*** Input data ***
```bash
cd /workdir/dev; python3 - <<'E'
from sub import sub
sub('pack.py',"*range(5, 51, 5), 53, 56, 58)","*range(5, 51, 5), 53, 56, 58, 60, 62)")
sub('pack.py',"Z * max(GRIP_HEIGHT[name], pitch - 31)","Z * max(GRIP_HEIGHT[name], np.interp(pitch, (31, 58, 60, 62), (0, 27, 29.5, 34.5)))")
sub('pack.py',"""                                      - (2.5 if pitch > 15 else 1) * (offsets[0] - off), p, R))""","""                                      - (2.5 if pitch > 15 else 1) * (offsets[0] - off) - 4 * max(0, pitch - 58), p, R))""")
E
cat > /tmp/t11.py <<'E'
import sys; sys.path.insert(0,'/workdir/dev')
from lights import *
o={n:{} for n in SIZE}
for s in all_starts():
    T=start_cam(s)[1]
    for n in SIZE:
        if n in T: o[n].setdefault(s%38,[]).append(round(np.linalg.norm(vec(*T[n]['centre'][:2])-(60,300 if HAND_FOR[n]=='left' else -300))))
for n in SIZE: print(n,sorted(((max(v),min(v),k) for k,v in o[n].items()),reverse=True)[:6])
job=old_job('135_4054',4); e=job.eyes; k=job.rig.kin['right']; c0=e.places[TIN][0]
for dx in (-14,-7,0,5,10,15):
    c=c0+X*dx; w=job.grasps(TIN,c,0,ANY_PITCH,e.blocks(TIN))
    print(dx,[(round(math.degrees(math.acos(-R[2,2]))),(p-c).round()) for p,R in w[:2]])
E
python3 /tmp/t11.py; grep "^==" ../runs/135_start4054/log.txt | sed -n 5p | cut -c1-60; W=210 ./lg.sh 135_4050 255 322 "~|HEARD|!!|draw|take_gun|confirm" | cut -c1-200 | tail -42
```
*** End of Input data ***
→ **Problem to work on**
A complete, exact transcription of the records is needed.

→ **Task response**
```bash
cd /workdir/dev; python3 - <<'E'
from sub import sub
sub('pack.py',"*range(5, 51, 5), 53, 56, 58)","*range(5, 51, 5), 53, 56, 58, 60, 62)")
sub('pack.py',"Z * max(GRIP_HEIGHT[name], pitch - 31)","Z * max(GRIP_HEIGHT[name], np.interp(pitch, (31, 58, 60, 62), (0, 27, 29.5, 34.5)))")
sub('pack.py',"""                                      - (2.5 if pitch > 15 else 1) * (offsets[0] - off), p, R))""","""                                      - (2.5 if pitch > 15 else 1) * (offsets[0] - off) - 4 * max(0, pitch - 58), p, R))""")
E
cat > /tmp/t11.py <<'E'
import sys; sys.path.insert(0,'/workdir/dev')
from lights import *
o={n:{} for n in SIZE}
for s in all_starts():
    T=start_cam(s)[1]
    for n in SIZE:
        if n in T: o[n].setdefault(s%38,[]).append(round(np.linalg.norm(vec(*T[n]['centre'][:2])-(60,300 if HAND_FOR[n]=='left' else -300))))
for n in SIZE: print(n,sorted(((max(v),min(v),k) for k,v in o[n].items()),reverse=True)[:6])
job=old_job('135_4054',4); e=job.eyes; k=job.rig.kin['right']; c0=e.places[TIN][0]
for dx in (-14,-7,0,5,10,15):
    c=c0+X*dx; w=job.grasps(TIN,c,0,ANY_PITCH,e.blocks(TIN))
    print(dx,[(round(math.degrees(math.acos(-R[2,2]))),(p-c).round()) for p,R in w[:2]])
E
python3 /tmp/t11.py; grep "^==" ../runs/135_start4054/log.txt | sed -n 5p | cut -c1-60; W=210 ./lg.sh 135_4050 255 322 "~|HEARD|!!|draw|take_gun|confirm" | cut -c1-200 | tail -42
```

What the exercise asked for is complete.